Казалось бы, эти ужасы – последняя степень удаления от искусства, убиение искусства, смерть. Но, присмотревшись и поразмыслив, увидим, что смерть искусства еще не здесь. Если определить, что искусство вообще – и театральное тоже, конечно, – есть стремление человеческого «я» создать, в той или другой форме, нечто синтезирующее дайной «я» и жизнь, а потому всегда подобное жизни – никогда с ней не тождественное, – то надо признать, что пьесы Дымовых, Беспятовых и сценические их воплощения – все-таки в кругу принципов искусства. Конечно, настоящее искусство всегда сверхжизнь, усиление жизни, расширение жизни, – потому что входящий элемент, – человеческое «я» – всегда в стремлениях своих смотрит поверх явлений, углубляя их, изменяя до предела своих желаний. Оно, настоящее искусство, находится непременно в известном отдалении от жизни, но впереди, над нею. Современное же театральное искусство в лице Дымовых, Ванюшиных (а также их достойных исполнителей) тоже находится в удалении от жизни, только оно не над жизнью, а под нею. От чего бы это ни зависело, от бессилия ли творцов, от свойства ли их «я» и соответственных этому «я» желаний и стремлений, – нам все равно; принцип искусства внешним образом соблюден. Омертвения окончательного тут еще нет. Отрицательное искусство – только путь к омертвению; в этой агонии не раз еще выскочит какой-нибудь Дымов пограмотнее, поталантливее, подпрыгнет вверх на минутку, и хотя агонии не прервет – но в свою минутку будет прав и жив. Нет, истинное кладбище театрального искусства не в Александринском театре, не у Суворина с его премированными пьесами, не в Петербурге; этот погост – Московский Художественный театр. Там я был не раз – и досиживал, до конца, не в силах двинуться с места, как очарованный. С ветром сдвигался оливковый занавес, а я все сидел, почти без лихорадки, с ужасом. Каждый вечер там происходит пышное погребальное торжество при веселых одобрениях зрителей. Толпа давно ждала этого возгласа: «Смерть искусству! Да здравствует сама жизнь!» Вот она и здравствует, как, впрочем, и раньше здравствовала, с тою лишь разницей, что раньше ее не считали тупиком, а если считали, то ужасались этому, – теперь же и считают, и радуются, что сидят в тупике.
Принцип Художественного театра – сделать искусство тождественным с жизнью, вбить его в жизнь, сравнять, сгладить с жизнью, даже с одним настоящим моментом жизни, так чтобы и знака на том месте не осталось. Художественному театру и удаются лишь пьесы, отвечающие этому принципу, преимущественно пьесы Чехова (последнее время Горького), и во время таких представлений бывают минуты полной гармонии – автора, актеров и толпы. Все слились в одном достигнутом желании – желании неподвижности, отупения, смерти. Ни прошлого, ни будущего, один настоящий миг, навсегда окостеневший. Впрочем, когда у трупа наступает окостенение, – то кажется тоже, что это навеки; а зарытый в землю он отходит – чтобы начать разлагаться. Умершему искусству, пышно схороненному в Московском театре, – еще предстоит долгое разложение. Величественная окоченелость покойника, которой так гордится Театр, скоро пройдет, кое-где уже заметны первые признаки разложения, по пока – миг еще длится; неподвижность и смерть еще красивы… на взгляд наивных или неумных людей, не понимающих, что такое смерть.

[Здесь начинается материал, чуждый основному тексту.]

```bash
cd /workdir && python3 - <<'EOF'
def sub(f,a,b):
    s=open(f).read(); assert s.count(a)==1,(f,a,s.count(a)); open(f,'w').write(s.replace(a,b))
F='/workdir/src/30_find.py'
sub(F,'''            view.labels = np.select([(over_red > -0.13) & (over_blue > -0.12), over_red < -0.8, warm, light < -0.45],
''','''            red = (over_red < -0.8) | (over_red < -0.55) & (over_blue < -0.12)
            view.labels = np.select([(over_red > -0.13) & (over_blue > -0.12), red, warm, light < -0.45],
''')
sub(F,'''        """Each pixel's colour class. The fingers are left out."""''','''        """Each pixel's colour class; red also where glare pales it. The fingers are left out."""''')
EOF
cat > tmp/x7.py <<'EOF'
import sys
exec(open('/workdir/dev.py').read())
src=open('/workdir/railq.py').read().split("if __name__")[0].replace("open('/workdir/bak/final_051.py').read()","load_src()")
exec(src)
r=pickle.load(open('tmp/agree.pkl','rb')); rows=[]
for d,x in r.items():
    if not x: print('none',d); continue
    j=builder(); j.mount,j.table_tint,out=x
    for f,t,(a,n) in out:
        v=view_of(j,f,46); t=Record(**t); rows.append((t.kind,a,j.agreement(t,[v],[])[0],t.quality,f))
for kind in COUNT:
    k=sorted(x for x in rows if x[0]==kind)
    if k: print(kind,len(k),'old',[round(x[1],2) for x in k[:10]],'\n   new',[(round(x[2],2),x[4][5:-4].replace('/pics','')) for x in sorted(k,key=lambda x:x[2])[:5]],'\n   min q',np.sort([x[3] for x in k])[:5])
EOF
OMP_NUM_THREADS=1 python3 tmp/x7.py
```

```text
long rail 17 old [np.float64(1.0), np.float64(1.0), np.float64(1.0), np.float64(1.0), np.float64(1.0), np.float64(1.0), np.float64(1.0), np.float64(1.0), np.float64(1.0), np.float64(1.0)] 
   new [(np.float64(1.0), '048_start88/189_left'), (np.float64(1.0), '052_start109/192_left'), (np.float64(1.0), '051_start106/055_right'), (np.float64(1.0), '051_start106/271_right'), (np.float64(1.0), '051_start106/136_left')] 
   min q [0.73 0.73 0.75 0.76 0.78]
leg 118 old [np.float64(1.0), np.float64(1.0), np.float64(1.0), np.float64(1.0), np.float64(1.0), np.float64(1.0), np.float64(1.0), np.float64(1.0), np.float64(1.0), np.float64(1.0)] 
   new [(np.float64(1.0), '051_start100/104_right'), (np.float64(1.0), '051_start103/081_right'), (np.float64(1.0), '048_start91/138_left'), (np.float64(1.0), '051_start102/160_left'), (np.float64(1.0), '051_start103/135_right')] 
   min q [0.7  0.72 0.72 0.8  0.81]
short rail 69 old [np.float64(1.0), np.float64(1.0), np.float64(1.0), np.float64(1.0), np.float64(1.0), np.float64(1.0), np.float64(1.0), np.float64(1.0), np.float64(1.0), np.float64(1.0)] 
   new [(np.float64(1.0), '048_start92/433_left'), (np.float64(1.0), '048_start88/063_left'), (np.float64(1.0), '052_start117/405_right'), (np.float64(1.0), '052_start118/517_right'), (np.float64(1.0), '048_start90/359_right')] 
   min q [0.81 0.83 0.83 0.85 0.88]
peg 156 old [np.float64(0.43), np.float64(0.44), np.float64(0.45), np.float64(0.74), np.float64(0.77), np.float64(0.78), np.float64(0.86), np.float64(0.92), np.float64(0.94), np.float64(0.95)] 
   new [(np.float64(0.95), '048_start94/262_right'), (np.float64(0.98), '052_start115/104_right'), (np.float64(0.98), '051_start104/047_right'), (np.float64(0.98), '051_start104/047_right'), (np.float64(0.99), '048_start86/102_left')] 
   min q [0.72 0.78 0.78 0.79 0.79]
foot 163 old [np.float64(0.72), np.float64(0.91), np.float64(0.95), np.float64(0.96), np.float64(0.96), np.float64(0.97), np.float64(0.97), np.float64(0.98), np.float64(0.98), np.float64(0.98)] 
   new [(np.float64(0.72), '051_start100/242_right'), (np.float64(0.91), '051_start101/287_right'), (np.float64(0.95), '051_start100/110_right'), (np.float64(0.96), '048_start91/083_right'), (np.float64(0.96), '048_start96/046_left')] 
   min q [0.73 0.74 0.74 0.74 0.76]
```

Я не хочу касаться здесь Чехова и Горького, как писателей вообще: я говорю теперь исключительно о театре, об его современном положении, об его неуклонном пути к совершенному вырождению и смерти. К вопросу о театре вообще я впоследствии еще вернусь. Пока же замечу лишь, что и Чехов и Горький, такие различно талантливые, оба сильно подвинули русский театр вперед, к его последнему концу. Что делается у них в «храме искусства»?
Вот что: идет дождик. Падают листья. Люди пьют чай с вареньем. Раскладывают пасьянс. Очень скучают. Иногда мужчина, почувствовав половое влечение, начинает ухаживать и говорит: «роскошная женщина!» Потом опять пьют чай, скучают и, наконец, умирают – иногда от болезни, иногда застреливаются. И как верно, как точно, до гениальности точно, тождественно с жизнью! Никакого вымысла! Бывает и другая картина! У людей нет денег для чая с вареньем, они лежат на досках и ругаются «разными словами» или рассуждают длинно-длинно о том, что они – люди и что это очень хорошо и больше ничего не нужно. Потом бьют друг друга, обвариваются кипятком, кто-нибудь вешается сдуру, а другие опять лежат на досках и говорят о том, как хорошо, что они люди и могут, если захочется, много и долго драться. И опять – как точно! Совершенно так, вероятно, и есть. Никакого вымысла!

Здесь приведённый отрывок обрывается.